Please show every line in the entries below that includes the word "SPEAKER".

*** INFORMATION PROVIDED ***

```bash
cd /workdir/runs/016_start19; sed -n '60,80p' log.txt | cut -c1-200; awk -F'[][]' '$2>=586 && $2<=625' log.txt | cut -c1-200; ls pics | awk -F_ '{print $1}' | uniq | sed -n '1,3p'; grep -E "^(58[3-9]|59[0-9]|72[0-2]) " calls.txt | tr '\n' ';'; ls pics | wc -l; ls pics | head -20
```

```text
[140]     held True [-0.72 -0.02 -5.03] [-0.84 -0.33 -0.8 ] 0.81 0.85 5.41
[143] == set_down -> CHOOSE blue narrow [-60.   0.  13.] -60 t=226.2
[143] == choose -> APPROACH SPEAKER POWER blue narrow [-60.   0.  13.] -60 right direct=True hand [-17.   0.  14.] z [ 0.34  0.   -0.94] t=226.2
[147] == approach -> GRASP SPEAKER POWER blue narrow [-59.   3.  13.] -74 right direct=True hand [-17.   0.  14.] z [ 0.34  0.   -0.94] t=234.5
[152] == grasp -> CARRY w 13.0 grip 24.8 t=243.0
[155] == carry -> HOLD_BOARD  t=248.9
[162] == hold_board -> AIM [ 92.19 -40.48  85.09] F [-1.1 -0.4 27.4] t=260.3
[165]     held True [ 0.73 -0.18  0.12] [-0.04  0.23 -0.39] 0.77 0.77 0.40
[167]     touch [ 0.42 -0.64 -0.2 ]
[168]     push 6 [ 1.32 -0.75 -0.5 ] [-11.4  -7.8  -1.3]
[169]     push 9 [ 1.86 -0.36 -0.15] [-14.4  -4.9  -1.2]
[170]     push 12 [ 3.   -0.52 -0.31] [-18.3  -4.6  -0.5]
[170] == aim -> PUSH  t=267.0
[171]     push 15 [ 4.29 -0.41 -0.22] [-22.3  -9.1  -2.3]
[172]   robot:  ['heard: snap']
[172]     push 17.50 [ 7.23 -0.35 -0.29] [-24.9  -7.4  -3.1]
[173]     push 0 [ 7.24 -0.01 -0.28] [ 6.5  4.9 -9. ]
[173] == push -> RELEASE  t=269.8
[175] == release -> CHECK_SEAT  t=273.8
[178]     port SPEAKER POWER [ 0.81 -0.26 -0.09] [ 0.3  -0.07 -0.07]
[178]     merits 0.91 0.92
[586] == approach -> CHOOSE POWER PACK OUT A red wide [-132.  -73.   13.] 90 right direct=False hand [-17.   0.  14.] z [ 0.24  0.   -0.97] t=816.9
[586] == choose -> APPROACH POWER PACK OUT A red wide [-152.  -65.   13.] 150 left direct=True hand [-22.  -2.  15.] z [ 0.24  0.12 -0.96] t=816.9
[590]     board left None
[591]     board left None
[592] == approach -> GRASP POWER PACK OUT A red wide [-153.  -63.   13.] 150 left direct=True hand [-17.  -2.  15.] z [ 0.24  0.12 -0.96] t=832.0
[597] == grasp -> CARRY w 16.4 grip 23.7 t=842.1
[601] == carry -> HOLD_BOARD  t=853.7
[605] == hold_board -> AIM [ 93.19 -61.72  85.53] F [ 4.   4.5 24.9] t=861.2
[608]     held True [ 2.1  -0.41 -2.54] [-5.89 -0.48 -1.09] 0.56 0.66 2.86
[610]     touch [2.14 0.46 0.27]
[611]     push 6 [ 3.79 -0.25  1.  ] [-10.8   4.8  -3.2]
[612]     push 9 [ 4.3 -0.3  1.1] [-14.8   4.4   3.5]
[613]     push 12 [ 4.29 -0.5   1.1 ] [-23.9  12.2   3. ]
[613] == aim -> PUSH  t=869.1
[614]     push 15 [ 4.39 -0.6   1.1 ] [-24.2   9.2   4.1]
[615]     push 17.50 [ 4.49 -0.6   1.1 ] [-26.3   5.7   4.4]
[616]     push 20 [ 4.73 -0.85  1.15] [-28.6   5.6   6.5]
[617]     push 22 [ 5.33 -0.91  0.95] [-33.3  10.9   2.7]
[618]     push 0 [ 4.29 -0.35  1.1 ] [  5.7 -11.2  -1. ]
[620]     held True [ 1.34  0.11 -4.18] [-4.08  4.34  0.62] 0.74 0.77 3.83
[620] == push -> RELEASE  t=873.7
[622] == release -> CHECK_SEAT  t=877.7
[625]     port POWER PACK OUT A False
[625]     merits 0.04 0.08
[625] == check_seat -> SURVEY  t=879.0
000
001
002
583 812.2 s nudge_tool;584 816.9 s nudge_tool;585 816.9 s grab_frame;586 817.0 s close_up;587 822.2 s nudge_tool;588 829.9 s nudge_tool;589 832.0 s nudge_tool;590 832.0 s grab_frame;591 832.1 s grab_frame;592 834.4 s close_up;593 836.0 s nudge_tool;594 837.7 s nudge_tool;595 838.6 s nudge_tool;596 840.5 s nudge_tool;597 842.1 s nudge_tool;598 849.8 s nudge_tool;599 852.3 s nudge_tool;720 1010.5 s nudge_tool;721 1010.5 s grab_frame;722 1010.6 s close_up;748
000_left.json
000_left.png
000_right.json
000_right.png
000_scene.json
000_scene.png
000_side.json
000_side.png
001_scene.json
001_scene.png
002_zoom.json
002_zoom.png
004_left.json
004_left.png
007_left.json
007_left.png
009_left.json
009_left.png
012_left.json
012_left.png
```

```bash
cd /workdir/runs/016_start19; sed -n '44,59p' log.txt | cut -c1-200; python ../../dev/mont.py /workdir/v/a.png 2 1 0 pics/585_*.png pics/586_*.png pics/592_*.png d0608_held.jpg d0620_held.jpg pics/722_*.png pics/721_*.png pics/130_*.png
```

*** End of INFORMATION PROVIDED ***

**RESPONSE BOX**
[143] == choose -> APPROACH SPEAKER POWER blue narrow [-60.   0.  13.] -60 right direct=True hand [-17.   0.  14.] z [ 0.34  0.   -0.94] t=226.2
[147] == approach -> GRASP SPEAKER POWER blue narrow [-59.   3.  13.] -74 right direct=True hand [-17.   0.  14.] z [ 0.34  0.   -0.94] t=234.5
[178]     port SPEAKER POWER [ 0.81 -0.26 -0.09] [ 0.3  -0.07 -0.07]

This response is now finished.